Targeted Advertising? Patented! Bunch Of Media Companies Sued
from the and-here-we-go-again dept
Back in 2004, we wrote about a ridiculous patent (6,712,702), for a "method and system for playing games on a network." The guy behind the patent, Sheldon Goldberg, was claiming that a bunch of online solitaire games violated his patent. When the EFF launched its patent busting project, they went after a different but related patent from Goldberg. In 2008, we noted that he had sued Digg, CNET, the NY Times, the Washington Post and others for violating this patent (yes, the solitaire patent). Now, it appears he's going after even more media companies, over both this patent and a second patent (7,496,943), which is for a "network system for presenting advertising," which describes sending targeted ads to Blackjack players.It really makes you wonder what sorts of examiners they employ at the USPTO that crap patents like this get approved in the first place.

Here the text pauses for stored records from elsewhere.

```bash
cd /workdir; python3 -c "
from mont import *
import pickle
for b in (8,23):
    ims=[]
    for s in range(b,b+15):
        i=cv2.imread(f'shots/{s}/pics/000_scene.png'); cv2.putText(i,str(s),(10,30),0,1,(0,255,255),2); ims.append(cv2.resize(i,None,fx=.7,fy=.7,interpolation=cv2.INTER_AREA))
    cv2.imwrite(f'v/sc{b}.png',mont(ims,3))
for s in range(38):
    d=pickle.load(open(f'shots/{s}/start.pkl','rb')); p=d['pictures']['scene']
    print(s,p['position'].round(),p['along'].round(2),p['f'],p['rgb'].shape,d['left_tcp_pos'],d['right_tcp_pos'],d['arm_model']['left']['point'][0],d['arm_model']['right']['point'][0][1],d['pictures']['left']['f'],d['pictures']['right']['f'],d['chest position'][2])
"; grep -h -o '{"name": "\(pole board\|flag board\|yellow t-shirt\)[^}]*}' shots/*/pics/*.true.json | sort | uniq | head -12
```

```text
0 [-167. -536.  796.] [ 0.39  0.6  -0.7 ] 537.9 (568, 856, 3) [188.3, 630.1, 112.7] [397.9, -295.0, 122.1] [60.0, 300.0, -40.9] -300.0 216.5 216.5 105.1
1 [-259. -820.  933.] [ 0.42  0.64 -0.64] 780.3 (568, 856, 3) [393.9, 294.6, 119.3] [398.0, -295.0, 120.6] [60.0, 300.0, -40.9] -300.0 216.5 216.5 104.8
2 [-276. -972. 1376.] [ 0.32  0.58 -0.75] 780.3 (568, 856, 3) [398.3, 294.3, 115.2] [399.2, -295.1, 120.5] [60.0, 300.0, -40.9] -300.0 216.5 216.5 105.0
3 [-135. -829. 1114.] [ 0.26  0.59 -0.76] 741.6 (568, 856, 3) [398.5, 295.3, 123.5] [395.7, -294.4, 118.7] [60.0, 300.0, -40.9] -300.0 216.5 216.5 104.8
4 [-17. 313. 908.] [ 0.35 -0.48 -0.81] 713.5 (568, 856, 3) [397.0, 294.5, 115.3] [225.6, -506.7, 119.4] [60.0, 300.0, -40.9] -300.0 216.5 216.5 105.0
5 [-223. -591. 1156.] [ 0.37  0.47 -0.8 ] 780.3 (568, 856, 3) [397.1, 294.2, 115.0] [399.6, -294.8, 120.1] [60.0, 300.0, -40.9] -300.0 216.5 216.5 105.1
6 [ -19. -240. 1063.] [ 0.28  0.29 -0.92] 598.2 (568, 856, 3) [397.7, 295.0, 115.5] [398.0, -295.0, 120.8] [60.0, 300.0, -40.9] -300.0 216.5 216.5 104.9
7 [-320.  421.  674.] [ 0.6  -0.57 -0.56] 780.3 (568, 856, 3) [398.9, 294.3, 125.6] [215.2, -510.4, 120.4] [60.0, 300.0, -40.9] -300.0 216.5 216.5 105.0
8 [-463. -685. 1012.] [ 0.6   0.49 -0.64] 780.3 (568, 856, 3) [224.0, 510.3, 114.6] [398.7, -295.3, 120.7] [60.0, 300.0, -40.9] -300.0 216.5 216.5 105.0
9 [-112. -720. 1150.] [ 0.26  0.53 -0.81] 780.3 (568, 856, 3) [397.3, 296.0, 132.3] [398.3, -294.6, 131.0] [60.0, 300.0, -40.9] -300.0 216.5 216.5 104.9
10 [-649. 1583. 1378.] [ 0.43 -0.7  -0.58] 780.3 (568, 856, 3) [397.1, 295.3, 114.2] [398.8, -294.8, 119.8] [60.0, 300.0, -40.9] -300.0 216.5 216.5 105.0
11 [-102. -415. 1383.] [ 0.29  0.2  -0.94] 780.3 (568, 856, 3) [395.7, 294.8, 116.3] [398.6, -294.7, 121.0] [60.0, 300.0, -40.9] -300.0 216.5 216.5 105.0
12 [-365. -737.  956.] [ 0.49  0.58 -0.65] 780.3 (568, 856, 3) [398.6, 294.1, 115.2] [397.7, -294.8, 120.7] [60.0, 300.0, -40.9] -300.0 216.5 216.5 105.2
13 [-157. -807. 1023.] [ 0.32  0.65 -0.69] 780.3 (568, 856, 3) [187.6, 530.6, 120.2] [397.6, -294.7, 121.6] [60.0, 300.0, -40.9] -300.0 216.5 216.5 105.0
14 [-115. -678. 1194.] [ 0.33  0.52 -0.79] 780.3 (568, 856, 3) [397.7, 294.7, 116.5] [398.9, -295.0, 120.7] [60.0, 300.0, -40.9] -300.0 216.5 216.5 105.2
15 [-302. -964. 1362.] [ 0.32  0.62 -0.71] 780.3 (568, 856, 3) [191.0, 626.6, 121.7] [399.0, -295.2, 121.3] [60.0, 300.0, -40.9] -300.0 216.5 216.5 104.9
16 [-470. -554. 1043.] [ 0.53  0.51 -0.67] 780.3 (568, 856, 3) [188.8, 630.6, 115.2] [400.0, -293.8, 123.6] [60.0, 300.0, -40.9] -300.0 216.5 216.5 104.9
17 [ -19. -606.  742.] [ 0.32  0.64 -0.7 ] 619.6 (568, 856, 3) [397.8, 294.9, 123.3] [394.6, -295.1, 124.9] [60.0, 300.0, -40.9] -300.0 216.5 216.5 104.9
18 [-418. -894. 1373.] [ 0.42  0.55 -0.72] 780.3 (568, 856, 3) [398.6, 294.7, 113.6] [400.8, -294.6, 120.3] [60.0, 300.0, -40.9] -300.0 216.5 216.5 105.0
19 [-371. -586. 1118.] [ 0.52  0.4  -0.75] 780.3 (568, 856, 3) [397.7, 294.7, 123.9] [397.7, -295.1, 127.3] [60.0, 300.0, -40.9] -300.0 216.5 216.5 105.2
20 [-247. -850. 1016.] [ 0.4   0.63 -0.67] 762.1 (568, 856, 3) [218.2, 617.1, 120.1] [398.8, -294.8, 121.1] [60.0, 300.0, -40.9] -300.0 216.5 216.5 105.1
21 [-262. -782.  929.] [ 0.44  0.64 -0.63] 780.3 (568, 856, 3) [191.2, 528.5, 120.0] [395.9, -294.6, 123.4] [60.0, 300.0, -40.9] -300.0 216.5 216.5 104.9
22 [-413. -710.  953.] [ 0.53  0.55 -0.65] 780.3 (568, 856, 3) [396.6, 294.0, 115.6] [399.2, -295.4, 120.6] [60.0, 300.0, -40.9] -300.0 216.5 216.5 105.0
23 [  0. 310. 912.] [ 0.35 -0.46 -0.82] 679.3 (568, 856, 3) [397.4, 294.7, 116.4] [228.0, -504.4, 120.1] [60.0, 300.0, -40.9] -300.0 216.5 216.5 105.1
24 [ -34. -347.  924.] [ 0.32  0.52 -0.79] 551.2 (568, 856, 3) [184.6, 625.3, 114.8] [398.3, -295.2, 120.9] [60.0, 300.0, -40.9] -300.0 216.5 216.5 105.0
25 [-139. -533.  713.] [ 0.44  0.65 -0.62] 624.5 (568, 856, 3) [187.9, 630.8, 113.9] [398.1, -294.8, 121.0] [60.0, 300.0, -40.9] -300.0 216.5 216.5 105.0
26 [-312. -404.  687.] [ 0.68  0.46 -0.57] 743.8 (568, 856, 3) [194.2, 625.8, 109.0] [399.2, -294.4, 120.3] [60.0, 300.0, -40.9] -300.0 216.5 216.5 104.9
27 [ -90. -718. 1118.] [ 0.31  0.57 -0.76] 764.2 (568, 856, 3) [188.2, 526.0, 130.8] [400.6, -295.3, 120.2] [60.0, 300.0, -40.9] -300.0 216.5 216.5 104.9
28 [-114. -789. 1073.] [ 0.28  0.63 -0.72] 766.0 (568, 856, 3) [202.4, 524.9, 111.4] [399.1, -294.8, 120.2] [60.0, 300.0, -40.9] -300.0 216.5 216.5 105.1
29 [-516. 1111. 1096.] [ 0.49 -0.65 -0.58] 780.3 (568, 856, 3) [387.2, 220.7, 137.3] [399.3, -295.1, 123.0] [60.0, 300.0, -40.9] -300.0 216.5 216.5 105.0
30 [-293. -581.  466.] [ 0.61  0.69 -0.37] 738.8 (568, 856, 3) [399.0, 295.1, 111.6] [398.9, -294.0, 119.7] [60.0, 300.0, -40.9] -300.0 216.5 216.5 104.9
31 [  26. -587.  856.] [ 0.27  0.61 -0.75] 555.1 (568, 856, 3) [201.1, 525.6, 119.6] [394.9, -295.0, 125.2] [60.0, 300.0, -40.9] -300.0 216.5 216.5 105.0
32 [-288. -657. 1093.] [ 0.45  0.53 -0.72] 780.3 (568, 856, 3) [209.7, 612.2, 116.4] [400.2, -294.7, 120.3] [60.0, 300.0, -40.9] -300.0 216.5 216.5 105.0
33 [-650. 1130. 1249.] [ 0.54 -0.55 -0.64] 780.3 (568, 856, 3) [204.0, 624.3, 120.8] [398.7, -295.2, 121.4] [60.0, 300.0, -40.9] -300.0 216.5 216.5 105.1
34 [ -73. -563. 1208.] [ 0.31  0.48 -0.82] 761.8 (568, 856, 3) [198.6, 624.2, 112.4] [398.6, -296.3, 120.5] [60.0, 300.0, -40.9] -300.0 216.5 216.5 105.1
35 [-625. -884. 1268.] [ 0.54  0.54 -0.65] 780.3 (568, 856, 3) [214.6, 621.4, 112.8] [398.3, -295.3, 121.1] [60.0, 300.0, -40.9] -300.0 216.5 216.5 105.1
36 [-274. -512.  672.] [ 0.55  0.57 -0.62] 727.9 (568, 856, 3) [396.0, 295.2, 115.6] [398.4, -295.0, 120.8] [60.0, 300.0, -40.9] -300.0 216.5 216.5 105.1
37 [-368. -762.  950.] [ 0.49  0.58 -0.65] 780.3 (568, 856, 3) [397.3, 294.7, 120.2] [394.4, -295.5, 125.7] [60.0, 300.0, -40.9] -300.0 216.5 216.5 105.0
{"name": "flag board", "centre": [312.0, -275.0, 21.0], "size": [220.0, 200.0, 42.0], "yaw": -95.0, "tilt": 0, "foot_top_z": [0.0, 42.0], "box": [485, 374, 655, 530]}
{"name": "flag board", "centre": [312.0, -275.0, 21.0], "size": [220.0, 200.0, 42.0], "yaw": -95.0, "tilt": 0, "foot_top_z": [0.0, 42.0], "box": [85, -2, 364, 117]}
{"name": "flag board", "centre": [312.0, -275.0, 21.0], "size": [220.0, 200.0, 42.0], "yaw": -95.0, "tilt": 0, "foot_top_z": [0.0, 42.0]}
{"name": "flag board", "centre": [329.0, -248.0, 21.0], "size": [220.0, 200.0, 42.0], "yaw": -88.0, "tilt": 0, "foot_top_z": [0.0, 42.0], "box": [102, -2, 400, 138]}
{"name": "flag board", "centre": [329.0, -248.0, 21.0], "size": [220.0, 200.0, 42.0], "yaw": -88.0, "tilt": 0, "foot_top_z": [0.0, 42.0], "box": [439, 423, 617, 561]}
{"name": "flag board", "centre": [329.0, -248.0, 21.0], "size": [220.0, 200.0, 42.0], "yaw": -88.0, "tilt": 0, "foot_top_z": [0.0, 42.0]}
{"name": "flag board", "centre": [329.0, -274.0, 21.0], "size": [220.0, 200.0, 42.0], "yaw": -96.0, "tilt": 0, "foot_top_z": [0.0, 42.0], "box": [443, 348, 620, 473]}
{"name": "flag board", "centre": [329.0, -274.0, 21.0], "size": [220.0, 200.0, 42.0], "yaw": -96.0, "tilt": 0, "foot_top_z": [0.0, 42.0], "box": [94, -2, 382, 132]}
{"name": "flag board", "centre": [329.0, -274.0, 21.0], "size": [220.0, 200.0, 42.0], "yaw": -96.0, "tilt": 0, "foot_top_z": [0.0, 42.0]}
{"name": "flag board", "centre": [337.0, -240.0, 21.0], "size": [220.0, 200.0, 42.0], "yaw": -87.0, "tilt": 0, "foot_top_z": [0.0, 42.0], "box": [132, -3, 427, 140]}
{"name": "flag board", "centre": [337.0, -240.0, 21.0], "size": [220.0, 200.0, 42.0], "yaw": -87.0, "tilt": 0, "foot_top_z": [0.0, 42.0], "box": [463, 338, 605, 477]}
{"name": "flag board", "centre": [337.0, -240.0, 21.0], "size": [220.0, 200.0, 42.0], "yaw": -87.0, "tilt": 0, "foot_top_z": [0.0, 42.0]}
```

Anyway, the latest lawsuit goes after a ton of media companies and Amazon:
The defendants in the lawsuit are: Advance Publications; which owns Conde Nast magazines and several newspapers; ALM Media, which owns The American Lawyer magazine group and several legal newspapers; Amazon; American Media (Playboy, Flex, Fit Pregnancy, Shape); Rodale (Men's Health, Runner’s World, Bicycling); Scripps Interactive (Food Network, HGTV, DIY Network); Demand Media; Viacom; and alt-weekly publisher Village Voice Media.Suing a magazine for lawyers? Wonder if they can find some good legal help...? In the meantime, I'm curious if any of our regular patent system defenders can explain how these patents help to promote progress. Better yet, explain how these two patents present a single, non-obvious invention.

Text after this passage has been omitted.